Недолгая гроза, спровоцированная Борманом, пролетела; отгремело несколько тактов «Гибели богов»; мнимый Хаген покинул сцену. К моему изумлению, Гитлер прислушался к моей, не без волнения высказанной просьбе, касавшейся нескольких директоров заводов «Шкода», чехов по национальности. Из-за сотрудничества с нами они со страхом — и не без оснований — ожидали прихода русских, но, с другой стороны, благодаря прежним связям с американской промышленностью они возлагали огромные надежды на перелет в штаб американских войск. Несколькими днями ранее Гитлер отверг бы любое подобное предложение, но сейчас был готов, отбросив все формальности, подписать приказ, позволявший этим людям избежать опасности.
Пока мы с Гитлером обсуждали судьбу чешских промышленников, Борман напомнил, что Риббентроп до сих пор ждет аудиенции. Гитлер раздраженно воскликнул: «Сколько можно повторять, что я не хочу его видеть!»
По какой-то причине Гитлер и слышать не хотел о встрече с Риббентропом, но Борман не унимался: «Риббентроп сказал, что не тронется с места и как верный пес будет ждать у двери, пока вы его не примете».
Сравнение с верным псом смягчило Гитлера, и он приказал позвать Риббентропа. Разговаривали они наедине. Очевидно, Гитлер рассказал ему о плане побега директоров-чехов, однако даже в такой отчаянной ситуации министр иностранных дел не хотел никому уступать своих полномочий. Выйдя из кабинета Гитлера, он ворчливо сказал мне: «Это юрисдикция министерства иностранных дел, — и затем чуть спокойнее добавил: — В порядке исключения я не стану возражать, если в документе будет записано: „По предложению министра иностранных дел“».
Я включил требуемую фразу. Риббентроп остался доволен, а Гитлер поставил под документом свою подпись. Насколько мне известно, это была последняя официальная встреча Гитлера с министром иностранных дел.
Тем временем в рейхсканцелярию приехал Фридрих Люшен, все последние месяцы помогавший мне советами и оказывавший всестороннюю поддержку. Я стал убеждать его покинуть Берлин, но все мои усилия оказались тщетными. Позже, на Нюрнбергском процессе, я узнал, что после падения Берлина он покончил жизнь самоубийством.
Около полуночи ординарец-эсэсовец передал мне приглашение Евы Браун. Она приняла меня в маленькой комнатке бункера, служившей ей и спальней, и гостиной. Комната была довольно мило обставлена: сюда перенесли кое-что из мебели, изготовленной по моим эскизам несколько лет назад для двух комнат, которые Ева Браун занимала на верхних этажах рейхсканцелярии. Ни размеры, ни роскошь отобранных предметов не соответствовали унылой обстановке. И словно в насмешку, дверцы комода были инкрустированы четырехлистниками клевера с вплетенными в них ее инициалами.

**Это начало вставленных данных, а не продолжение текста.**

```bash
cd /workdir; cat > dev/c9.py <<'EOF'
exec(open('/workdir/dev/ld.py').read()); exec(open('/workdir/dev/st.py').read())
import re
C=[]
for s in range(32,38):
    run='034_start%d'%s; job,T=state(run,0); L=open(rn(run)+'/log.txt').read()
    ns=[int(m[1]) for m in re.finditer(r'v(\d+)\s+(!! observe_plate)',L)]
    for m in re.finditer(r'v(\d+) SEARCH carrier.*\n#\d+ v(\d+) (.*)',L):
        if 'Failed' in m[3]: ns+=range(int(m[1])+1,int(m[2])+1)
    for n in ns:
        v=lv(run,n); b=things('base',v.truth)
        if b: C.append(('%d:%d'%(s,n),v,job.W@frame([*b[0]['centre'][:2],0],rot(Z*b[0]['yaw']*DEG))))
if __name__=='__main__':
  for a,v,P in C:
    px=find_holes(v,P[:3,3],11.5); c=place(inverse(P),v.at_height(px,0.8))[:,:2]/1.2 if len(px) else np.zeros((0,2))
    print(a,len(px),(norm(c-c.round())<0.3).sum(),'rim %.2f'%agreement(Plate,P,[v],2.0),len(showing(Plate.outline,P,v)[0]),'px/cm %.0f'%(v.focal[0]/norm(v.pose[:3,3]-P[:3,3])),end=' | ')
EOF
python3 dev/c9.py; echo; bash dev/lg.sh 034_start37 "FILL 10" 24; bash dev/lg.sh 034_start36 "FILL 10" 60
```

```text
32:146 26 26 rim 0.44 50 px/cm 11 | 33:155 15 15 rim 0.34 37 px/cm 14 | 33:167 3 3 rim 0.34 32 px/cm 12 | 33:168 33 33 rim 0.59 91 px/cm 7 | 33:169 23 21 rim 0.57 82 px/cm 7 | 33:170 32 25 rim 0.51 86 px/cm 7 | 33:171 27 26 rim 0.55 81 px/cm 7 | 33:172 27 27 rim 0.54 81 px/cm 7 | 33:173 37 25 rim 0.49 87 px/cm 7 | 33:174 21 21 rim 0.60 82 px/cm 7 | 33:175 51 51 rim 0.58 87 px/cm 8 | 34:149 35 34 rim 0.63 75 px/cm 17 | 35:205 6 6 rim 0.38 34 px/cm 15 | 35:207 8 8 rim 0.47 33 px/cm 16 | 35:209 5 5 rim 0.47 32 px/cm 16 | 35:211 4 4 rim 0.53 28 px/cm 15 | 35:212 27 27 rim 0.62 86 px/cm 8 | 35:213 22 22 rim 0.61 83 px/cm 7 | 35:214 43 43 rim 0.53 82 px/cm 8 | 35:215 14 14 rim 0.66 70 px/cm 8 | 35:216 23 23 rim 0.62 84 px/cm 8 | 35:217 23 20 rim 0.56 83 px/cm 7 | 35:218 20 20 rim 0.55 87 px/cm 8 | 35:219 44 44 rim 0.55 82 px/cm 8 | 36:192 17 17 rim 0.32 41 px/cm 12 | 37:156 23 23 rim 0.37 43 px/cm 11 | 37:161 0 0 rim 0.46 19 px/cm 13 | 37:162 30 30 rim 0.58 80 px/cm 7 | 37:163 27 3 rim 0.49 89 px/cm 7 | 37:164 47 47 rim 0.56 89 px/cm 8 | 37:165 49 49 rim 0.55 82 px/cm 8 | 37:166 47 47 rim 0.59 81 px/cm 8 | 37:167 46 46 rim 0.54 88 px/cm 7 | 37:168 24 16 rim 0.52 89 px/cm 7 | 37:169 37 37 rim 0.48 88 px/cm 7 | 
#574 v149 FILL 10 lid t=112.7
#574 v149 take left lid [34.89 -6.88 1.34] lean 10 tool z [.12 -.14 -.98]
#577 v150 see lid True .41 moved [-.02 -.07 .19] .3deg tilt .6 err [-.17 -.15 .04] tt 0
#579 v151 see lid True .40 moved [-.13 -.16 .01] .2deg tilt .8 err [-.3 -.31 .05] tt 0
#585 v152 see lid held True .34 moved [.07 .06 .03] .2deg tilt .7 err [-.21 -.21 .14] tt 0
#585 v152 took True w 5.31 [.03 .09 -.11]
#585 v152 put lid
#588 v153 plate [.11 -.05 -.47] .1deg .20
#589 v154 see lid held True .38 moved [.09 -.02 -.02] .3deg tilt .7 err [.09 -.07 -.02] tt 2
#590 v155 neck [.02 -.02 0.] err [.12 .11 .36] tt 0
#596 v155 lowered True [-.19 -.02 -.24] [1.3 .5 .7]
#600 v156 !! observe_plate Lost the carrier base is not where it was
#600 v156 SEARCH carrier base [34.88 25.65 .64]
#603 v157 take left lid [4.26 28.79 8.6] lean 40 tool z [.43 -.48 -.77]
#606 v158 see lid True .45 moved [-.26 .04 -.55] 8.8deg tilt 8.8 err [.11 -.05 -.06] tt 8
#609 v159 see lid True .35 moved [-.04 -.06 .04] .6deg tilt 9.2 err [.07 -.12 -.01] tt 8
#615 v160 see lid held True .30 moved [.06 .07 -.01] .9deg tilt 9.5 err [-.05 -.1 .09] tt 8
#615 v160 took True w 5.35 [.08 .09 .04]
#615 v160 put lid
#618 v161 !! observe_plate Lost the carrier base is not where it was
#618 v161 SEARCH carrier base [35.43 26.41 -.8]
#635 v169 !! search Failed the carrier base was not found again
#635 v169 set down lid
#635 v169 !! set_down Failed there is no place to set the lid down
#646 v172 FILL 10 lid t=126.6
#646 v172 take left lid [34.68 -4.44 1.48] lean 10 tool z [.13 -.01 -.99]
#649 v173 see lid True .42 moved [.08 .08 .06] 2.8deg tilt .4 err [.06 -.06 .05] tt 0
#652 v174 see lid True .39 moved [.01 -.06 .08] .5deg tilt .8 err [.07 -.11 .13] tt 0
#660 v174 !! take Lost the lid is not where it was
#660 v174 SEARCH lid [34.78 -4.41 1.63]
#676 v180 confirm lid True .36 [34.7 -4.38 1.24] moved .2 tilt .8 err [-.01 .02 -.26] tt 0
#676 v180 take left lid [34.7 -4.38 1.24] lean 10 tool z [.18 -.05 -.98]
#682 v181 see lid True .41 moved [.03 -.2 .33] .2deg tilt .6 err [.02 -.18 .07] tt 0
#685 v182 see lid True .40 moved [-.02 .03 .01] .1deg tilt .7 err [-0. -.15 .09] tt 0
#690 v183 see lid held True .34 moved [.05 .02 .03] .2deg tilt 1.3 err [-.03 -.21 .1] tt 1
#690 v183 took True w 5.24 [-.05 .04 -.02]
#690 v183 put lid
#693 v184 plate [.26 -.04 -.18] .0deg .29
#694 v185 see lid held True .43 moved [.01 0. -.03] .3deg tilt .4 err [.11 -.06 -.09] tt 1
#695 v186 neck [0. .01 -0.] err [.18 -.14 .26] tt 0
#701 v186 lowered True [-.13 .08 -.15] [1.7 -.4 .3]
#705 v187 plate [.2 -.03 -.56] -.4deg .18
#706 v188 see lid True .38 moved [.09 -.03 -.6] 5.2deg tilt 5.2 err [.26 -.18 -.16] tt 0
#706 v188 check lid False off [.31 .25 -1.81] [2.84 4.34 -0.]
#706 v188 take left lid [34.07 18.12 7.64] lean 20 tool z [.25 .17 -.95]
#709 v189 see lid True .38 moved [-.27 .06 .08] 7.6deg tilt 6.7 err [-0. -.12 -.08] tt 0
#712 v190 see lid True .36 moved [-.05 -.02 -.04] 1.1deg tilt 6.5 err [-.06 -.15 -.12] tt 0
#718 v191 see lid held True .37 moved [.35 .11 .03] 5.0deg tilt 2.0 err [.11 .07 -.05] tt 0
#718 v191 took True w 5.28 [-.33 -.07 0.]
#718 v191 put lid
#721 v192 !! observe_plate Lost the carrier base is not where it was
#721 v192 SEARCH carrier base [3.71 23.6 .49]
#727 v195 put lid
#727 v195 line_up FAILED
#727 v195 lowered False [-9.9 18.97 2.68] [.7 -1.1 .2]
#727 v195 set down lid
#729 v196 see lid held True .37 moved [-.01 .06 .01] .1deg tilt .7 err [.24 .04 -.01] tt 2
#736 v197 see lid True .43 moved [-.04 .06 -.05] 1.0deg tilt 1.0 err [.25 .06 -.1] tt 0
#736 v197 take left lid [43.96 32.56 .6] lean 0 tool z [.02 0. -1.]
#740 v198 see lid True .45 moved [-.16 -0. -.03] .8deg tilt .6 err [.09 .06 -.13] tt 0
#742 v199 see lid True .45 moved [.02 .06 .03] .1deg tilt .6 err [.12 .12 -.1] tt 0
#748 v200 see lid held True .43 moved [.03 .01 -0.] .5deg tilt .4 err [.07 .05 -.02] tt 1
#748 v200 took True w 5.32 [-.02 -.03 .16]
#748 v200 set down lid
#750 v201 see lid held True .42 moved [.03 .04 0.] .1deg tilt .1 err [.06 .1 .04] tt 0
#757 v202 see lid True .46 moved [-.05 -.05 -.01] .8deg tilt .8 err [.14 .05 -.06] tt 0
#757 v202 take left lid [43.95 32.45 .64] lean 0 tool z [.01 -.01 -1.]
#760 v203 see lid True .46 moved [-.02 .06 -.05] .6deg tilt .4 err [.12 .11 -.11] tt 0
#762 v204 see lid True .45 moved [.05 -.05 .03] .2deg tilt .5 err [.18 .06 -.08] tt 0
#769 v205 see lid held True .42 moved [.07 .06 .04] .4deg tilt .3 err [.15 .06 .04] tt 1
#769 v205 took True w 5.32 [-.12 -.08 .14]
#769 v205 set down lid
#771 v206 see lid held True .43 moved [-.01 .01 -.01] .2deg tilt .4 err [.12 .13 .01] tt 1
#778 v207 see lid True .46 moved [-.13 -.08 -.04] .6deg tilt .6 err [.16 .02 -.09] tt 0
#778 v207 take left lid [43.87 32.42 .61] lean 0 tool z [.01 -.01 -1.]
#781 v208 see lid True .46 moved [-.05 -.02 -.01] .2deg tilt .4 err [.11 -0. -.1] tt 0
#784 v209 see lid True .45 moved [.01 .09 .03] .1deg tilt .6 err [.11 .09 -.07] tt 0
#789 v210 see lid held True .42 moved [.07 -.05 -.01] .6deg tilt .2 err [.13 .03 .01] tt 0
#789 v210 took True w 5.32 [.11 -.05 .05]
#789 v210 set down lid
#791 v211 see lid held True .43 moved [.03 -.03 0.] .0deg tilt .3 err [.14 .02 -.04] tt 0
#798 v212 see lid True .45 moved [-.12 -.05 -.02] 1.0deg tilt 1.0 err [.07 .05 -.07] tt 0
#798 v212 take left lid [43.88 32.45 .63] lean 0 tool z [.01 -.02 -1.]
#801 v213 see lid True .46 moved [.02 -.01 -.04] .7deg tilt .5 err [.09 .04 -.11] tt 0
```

В отсутствие Гитлера мы смогли поговорить вполне откровенно. Ева Браун была весела и безмятежна, и, пожалуй, только она из всех обитателей бункера ожидала смерти с вызывающим восхищение самообладанием. Другие же вели себя не столь достойно. Геббельс, например, экзальтированно подчеркивал свой героизм, Борман — и не он один — думал лишь о спасении собственной шкуры. Кто-то, как Гитлер, пребывал в апатии или, как фрау Геббельс, был совершенно сломлен.
«А как насчет бутылки шампанского на прощание? — предложила мне Ева Браун. — И шоколадных конфет? Я уверена, вы давно не ели». Я был тронут ее заботой: только она подумала о том, что за долгие часы, проведенные в бункере, я вполне мог проголодаться. Ординарец принес бутылку «Мё де Шандон», пирожные и конфеты. Мы остались одни. «Как хорошо, что вы приехали. Фюрер думал, что вы действуете против него. Но ваш визит доказывает, что это не так, не правда ли? — Я не ответил на ее вопрос. — В любом случае ему понравилось то, что вы сегодня сказали. Он решил остаться здесь, и я остаюсь с ним. Остальное вам, разумеется, известно… Он хотел отослать меня в Мюнхен, но я отказалась. Я приехала, чтобы расстаться здесь с жизнью».